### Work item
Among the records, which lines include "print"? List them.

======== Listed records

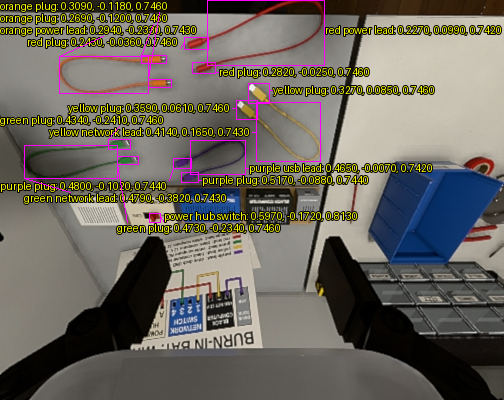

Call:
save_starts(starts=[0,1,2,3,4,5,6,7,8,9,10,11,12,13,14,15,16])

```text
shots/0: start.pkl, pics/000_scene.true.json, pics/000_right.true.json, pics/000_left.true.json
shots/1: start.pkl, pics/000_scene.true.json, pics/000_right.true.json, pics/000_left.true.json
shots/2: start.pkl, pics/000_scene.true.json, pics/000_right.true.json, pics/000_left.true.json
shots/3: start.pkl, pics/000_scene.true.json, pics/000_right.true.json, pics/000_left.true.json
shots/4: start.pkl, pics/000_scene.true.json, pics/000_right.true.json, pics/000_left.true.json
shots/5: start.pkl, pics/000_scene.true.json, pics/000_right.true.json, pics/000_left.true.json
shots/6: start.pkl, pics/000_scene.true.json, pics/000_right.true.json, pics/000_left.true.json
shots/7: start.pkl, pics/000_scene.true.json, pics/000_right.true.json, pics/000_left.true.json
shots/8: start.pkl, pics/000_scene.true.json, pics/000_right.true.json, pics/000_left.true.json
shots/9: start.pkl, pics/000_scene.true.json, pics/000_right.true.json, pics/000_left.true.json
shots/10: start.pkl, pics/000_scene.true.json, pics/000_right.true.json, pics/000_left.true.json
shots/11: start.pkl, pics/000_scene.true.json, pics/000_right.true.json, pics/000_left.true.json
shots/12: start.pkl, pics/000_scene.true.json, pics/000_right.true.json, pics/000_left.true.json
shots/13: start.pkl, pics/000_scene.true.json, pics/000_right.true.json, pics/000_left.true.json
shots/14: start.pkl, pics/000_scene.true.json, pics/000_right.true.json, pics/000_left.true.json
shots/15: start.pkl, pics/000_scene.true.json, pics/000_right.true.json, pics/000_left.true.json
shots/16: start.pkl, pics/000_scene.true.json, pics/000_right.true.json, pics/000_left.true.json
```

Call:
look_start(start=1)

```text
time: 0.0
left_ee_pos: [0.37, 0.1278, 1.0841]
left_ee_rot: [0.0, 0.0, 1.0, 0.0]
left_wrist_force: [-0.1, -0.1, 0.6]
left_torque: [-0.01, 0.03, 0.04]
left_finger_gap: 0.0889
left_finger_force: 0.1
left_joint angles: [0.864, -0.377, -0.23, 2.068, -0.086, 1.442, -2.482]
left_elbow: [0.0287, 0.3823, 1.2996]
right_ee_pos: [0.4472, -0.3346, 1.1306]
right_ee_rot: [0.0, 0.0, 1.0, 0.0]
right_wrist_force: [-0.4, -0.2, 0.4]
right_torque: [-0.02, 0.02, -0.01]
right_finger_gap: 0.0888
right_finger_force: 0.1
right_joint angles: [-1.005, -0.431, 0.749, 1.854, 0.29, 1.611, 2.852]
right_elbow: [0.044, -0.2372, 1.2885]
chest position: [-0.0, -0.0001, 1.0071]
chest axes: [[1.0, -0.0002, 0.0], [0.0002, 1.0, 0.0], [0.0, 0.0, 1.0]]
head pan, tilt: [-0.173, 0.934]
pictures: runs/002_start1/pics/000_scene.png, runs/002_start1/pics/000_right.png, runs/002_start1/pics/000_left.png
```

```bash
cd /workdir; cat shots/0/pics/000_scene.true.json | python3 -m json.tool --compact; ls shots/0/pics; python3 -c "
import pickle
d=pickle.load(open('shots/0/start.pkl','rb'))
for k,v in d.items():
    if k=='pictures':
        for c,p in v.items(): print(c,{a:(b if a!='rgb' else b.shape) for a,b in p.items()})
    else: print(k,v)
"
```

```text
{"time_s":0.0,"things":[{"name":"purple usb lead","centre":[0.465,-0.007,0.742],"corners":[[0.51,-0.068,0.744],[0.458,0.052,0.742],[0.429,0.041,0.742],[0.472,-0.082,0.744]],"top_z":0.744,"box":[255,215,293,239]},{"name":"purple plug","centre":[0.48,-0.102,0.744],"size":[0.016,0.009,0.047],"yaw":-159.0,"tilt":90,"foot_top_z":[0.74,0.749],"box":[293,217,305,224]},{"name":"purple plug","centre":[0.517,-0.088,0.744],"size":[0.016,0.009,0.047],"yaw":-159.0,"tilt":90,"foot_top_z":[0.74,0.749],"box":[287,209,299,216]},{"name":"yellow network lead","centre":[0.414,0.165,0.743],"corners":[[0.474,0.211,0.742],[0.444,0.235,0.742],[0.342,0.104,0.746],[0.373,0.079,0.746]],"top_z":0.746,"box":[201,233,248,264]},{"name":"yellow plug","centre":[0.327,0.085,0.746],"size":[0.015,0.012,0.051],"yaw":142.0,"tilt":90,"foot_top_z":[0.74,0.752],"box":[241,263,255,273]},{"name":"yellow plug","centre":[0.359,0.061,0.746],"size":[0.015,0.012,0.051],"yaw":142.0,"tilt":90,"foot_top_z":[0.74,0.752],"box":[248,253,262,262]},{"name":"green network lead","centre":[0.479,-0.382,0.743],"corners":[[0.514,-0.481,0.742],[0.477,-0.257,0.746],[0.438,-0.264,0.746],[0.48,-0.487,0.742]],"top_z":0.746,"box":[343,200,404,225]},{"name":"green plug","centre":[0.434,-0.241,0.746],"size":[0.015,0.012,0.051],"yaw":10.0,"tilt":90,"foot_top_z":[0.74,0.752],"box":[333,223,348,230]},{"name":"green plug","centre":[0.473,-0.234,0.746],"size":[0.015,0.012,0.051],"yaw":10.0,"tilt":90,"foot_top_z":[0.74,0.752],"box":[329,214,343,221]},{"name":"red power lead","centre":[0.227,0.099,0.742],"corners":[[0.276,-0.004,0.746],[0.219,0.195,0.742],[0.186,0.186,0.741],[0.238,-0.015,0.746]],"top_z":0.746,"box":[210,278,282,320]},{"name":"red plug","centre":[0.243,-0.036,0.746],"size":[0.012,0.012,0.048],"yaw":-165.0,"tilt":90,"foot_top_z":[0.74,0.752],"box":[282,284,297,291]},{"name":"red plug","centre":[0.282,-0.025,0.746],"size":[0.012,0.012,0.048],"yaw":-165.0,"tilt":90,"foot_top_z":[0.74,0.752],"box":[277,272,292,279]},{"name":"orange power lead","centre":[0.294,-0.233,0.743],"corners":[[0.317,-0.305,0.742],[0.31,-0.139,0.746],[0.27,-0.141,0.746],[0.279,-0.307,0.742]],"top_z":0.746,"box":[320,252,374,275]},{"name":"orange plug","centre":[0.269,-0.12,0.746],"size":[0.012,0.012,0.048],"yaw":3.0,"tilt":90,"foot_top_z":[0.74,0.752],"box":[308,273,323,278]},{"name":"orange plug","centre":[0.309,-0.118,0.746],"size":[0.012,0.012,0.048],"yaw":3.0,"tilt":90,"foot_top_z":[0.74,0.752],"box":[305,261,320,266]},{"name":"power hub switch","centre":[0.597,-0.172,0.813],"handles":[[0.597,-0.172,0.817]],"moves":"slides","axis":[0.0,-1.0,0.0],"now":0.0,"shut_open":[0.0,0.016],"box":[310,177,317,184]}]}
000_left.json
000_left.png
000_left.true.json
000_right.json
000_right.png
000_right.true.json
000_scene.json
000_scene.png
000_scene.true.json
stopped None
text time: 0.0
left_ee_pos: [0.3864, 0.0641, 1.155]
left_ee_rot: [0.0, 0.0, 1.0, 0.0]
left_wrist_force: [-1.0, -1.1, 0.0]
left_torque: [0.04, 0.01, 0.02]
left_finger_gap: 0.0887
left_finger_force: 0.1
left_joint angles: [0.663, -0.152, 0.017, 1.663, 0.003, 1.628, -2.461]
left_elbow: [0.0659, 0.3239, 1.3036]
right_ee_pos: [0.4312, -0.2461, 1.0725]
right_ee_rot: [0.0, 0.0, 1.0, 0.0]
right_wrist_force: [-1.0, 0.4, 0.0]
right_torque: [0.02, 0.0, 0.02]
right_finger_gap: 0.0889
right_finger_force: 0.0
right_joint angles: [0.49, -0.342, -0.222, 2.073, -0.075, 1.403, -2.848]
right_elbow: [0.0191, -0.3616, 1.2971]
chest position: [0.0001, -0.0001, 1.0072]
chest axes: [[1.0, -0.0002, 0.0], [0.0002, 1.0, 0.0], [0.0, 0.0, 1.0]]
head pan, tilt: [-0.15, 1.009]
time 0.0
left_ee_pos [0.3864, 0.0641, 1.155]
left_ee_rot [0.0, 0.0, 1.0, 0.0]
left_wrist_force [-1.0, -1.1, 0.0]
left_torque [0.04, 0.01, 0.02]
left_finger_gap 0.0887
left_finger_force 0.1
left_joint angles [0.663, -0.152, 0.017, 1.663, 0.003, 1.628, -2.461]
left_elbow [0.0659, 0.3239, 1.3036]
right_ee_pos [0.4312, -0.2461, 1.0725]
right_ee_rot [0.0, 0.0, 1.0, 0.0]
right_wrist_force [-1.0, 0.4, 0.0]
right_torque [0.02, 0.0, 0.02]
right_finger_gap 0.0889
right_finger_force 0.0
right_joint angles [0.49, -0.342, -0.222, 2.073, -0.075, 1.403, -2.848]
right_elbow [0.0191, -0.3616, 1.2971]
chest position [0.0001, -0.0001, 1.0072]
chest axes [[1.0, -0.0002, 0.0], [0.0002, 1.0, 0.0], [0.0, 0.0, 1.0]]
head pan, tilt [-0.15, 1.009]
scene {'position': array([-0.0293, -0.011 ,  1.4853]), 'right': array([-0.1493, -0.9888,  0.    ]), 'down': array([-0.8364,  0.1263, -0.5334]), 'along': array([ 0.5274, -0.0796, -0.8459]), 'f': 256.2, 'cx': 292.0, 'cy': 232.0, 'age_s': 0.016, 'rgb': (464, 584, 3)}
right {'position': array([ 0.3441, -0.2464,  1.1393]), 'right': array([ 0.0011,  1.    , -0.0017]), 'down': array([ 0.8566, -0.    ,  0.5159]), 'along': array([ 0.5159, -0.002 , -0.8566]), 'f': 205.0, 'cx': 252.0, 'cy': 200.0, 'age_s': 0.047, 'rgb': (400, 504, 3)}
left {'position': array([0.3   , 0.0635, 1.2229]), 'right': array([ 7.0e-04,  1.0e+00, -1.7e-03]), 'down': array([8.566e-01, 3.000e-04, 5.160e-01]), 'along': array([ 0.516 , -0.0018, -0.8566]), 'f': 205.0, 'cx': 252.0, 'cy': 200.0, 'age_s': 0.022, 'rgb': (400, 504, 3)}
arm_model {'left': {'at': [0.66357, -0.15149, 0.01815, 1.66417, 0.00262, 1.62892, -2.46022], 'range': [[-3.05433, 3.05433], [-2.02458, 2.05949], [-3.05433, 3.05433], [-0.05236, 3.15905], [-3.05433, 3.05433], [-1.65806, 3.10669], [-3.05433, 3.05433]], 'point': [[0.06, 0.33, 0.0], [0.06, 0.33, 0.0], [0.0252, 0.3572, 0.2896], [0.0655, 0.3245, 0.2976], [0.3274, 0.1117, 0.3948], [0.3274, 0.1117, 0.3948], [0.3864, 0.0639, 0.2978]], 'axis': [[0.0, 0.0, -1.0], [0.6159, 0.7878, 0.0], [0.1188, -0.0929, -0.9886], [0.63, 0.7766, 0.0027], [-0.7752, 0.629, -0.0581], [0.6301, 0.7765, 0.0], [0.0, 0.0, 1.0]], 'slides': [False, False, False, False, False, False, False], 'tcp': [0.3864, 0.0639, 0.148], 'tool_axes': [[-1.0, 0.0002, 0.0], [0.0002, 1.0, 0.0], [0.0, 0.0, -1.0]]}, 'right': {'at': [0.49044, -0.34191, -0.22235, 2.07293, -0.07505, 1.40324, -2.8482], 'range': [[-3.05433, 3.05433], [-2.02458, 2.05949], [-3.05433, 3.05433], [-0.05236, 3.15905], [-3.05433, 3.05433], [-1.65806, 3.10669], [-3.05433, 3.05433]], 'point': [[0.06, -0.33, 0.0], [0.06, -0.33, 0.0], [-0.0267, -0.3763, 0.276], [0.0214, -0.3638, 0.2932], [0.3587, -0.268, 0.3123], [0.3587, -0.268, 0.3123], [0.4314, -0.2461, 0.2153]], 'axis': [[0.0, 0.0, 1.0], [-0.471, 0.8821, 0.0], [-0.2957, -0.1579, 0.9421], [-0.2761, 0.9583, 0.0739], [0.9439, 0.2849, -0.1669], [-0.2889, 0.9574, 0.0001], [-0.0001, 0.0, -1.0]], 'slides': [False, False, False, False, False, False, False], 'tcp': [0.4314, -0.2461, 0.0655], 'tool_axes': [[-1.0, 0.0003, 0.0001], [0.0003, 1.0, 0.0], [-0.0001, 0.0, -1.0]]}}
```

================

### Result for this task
        for c,p in v.items(): print(c,{a:(b if a!='rgb' else b.shape) for a,b in p.items()})
    else: print(k,v)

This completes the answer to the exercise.